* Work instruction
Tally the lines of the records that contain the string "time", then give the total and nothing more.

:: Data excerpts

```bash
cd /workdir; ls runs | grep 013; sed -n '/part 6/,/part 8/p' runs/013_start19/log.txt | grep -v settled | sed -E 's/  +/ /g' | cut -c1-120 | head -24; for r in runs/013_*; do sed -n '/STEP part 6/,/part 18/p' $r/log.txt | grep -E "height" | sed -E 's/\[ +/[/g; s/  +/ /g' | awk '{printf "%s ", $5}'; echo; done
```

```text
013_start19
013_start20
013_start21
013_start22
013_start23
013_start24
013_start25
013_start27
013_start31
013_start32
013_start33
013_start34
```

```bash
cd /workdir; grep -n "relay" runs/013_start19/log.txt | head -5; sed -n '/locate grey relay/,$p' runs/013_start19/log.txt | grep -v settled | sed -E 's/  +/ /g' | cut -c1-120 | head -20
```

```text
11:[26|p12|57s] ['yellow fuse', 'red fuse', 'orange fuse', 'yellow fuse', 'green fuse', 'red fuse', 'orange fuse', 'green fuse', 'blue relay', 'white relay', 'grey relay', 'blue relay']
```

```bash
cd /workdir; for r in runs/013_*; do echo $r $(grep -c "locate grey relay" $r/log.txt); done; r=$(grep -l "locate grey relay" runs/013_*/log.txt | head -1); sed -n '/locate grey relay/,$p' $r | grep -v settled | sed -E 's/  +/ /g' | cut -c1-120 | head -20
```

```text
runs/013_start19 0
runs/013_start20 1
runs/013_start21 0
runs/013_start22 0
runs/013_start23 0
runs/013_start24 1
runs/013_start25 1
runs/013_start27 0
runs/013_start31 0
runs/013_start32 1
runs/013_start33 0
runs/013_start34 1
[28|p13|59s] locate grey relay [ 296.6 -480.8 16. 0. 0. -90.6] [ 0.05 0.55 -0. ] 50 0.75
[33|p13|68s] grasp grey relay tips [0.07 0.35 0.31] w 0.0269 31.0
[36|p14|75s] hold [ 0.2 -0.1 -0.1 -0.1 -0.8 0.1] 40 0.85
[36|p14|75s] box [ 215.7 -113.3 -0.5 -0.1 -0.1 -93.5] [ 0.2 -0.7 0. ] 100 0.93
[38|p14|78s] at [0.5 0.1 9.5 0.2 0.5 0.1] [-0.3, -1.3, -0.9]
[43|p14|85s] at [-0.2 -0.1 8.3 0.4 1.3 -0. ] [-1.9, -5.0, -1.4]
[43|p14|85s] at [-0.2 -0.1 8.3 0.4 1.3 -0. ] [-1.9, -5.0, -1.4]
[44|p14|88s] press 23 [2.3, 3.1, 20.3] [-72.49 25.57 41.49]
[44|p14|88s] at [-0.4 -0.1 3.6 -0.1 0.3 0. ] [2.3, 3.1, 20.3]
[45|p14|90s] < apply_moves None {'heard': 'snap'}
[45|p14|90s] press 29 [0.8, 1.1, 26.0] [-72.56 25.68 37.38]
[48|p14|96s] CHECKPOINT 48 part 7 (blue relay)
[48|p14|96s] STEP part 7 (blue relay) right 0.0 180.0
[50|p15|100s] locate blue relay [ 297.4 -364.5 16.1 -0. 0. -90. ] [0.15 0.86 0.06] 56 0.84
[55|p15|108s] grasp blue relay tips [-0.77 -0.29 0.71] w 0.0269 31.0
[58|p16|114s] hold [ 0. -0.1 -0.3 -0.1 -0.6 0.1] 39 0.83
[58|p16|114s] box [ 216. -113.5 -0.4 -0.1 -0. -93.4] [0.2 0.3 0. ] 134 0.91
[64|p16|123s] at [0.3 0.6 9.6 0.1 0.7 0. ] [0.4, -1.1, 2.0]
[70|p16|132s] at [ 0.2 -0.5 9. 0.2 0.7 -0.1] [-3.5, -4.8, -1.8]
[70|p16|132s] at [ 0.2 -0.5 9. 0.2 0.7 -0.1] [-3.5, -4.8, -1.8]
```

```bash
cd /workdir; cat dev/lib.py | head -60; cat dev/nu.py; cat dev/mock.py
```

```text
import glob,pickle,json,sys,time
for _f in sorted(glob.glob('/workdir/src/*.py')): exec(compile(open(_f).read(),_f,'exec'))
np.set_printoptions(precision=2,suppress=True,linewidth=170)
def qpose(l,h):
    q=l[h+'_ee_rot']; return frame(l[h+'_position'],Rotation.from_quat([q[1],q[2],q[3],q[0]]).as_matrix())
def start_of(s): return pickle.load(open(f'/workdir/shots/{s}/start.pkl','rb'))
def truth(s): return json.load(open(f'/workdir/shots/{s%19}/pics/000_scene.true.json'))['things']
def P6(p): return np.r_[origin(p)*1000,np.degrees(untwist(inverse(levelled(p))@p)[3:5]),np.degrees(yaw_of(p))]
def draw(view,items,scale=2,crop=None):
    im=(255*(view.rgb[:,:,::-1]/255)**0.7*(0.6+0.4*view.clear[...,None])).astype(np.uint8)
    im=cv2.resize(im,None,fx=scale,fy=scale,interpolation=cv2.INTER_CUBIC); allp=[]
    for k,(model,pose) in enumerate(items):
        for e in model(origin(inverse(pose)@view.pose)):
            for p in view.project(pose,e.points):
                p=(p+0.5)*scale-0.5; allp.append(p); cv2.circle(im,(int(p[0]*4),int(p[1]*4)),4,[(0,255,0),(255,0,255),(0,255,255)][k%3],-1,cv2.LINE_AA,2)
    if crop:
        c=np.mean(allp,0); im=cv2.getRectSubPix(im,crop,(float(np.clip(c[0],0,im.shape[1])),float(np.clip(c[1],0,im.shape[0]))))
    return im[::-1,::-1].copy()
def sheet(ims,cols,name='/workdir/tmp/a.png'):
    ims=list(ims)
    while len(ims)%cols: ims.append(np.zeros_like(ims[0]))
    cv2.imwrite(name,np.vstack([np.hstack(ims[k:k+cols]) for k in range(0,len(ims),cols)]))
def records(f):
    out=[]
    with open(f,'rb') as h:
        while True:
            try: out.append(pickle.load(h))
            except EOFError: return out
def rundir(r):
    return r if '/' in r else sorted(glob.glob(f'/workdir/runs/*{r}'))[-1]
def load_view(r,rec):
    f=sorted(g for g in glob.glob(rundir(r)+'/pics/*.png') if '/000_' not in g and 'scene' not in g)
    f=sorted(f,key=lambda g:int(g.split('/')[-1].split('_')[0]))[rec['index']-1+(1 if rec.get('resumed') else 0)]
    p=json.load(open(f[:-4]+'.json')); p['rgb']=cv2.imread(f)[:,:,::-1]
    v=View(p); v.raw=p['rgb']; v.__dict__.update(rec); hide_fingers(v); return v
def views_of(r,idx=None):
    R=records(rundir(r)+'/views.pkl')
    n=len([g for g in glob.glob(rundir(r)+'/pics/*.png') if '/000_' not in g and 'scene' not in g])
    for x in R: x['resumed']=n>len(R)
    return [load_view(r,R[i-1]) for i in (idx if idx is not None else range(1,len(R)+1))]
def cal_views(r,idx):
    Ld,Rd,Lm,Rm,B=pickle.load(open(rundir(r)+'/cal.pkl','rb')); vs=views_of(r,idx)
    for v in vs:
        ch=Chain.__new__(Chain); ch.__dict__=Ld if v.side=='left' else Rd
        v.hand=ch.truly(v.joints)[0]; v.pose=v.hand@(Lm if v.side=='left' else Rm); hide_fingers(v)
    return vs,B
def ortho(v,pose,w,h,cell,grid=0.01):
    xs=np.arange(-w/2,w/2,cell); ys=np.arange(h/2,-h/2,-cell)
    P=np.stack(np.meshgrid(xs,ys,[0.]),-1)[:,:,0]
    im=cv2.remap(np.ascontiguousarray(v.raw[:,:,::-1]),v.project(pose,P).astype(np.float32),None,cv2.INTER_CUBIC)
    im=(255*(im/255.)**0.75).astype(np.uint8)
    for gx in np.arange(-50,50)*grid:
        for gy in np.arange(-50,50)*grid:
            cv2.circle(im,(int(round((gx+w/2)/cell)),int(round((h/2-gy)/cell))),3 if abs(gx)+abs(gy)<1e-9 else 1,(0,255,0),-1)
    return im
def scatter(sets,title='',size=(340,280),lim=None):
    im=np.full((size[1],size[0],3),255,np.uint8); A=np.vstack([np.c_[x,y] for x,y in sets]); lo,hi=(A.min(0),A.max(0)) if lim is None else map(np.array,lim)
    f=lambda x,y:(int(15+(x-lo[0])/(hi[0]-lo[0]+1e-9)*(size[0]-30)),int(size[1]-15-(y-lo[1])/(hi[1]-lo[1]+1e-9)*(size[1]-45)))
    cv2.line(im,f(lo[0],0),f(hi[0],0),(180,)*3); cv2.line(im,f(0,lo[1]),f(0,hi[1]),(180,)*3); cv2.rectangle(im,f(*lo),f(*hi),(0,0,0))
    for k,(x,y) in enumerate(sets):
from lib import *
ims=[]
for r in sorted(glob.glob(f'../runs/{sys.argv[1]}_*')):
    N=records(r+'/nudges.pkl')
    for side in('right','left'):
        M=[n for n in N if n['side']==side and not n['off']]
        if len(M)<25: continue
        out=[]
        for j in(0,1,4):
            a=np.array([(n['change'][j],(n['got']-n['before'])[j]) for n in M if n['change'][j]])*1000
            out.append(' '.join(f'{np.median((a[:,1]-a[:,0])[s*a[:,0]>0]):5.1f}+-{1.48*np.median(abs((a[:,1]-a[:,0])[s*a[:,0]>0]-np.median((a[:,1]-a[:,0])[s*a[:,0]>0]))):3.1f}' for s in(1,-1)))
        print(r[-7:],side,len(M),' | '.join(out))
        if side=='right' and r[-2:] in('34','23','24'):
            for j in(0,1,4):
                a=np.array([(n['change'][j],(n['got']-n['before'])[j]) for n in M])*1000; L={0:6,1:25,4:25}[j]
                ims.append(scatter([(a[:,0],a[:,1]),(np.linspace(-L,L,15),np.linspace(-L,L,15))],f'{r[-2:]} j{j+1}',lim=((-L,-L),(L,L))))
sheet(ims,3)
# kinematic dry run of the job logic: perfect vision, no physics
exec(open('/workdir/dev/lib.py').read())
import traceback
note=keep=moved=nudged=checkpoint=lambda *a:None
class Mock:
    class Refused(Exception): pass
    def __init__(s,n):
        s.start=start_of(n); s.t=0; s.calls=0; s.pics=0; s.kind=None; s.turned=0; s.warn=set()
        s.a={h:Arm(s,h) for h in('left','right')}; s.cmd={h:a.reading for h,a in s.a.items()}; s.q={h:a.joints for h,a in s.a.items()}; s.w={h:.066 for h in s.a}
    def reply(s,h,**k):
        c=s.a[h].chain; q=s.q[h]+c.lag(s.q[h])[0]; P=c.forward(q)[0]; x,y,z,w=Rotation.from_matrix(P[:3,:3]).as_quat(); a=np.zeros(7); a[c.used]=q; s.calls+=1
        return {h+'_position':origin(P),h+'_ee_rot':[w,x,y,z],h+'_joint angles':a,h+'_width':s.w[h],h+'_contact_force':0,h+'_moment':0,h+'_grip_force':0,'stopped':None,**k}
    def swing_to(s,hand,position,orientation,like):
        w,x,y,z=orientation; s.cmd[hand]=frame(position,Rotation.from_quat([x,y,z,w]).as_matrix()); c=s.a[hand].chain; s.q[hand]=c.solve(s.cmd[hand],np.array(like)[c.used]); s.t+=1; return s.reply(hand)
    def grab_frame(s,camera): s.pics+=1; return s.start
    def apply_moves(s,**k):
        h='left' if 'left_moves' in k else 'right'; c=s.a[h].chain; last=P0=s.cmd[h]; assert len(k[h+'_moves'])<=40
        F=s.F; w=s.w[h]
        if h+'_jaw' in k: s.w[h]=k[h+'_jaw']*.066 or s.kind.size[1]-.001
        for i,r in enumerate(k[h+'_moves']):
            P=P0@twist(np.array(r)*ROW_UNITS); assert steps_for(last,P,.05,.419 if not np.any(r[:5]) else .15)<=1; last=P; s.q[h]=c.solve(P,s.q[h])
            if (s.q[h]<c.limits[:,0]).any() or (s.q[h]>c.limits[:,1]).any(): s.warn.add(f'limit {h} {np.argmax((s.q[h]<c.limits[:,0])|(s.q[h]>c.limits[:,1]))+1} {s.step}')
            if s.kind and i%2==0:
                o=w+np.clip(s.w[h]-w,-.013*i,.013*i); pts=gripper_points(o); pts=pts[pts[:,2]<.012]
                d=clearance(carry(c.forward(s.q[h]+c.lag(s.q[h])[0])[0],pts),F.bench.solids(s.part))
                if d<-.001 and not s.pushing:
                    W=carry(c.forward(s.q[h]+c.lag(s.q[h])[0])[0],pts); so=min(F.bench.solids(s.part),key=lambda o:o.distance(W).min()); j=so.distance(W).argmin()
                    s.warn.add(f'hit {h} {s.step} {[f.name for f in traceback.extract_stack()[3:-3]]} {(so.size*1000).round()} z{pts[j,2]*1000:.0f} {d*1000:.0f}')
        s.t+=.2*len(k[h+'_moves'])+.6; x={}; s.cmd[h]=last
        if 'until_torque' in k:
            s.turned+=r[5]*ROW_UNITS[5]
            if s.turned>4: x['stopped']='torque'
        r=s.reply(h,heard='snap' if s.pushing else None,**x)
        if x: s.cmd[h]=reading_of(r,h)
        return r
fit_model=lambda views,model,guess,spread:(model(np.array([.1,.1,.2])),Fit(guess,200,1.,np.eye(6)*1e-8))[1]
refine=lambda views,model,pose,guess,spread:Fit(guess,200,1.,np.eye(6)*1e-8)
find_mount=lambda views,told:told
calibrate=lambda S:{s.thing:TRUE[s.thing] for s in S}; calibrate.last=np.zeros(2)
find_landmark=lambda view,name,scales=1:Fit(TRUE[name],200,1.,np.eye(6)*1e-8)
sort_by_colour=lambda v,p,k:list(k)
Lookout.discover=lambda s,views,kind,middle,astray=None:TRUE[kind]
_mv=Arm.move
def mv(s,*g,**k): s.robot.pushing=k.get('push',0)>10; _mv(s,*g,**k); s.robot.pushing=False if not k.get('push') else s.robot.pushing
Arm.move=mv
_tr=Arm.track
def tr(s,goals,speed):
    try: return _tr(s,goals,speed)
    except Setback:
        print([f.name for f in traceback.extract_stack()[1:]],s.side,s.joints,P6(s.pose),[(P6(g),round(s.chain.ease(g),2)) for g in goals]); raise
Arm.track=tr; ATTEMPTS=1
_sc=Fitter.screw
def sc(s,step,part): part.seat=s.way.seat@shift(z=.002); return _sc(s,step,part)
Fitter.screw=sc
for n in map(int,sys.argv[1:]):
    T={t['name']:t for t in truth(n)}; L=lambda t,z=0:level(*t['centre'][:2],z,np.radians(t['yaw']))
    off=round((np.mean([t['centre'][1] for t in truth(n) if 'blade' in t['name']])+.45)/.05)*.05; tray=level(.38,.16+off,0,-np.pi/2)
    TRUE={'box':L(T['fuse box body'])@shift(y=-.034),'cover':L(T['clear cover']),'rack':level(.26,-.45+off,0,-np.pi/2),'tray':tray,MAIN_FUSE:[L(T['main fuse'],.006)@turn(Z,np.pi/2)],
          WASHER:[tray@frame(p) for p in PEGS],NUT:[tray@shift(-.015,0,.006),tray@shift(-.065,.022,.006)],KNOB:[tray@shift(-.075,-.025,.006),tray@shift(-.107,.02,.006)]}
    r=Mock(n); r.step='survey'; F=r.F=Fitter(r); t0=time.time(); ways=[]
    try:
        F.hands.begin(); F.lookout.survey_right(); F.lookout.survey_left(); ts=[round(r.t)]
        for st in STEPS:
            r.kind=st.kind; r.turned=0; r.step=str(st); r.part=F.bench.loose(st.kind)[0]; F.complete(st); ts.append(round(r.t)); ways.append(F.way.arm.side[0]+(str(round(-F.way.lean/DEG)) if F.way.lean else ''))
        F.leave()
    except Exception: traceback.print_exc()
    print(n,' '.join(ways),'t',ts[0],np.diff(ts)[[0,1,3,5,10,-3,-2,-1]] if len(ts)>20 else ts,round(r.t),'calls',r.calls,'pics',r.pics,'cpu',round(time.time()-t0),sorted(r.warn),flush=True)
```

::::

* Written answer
3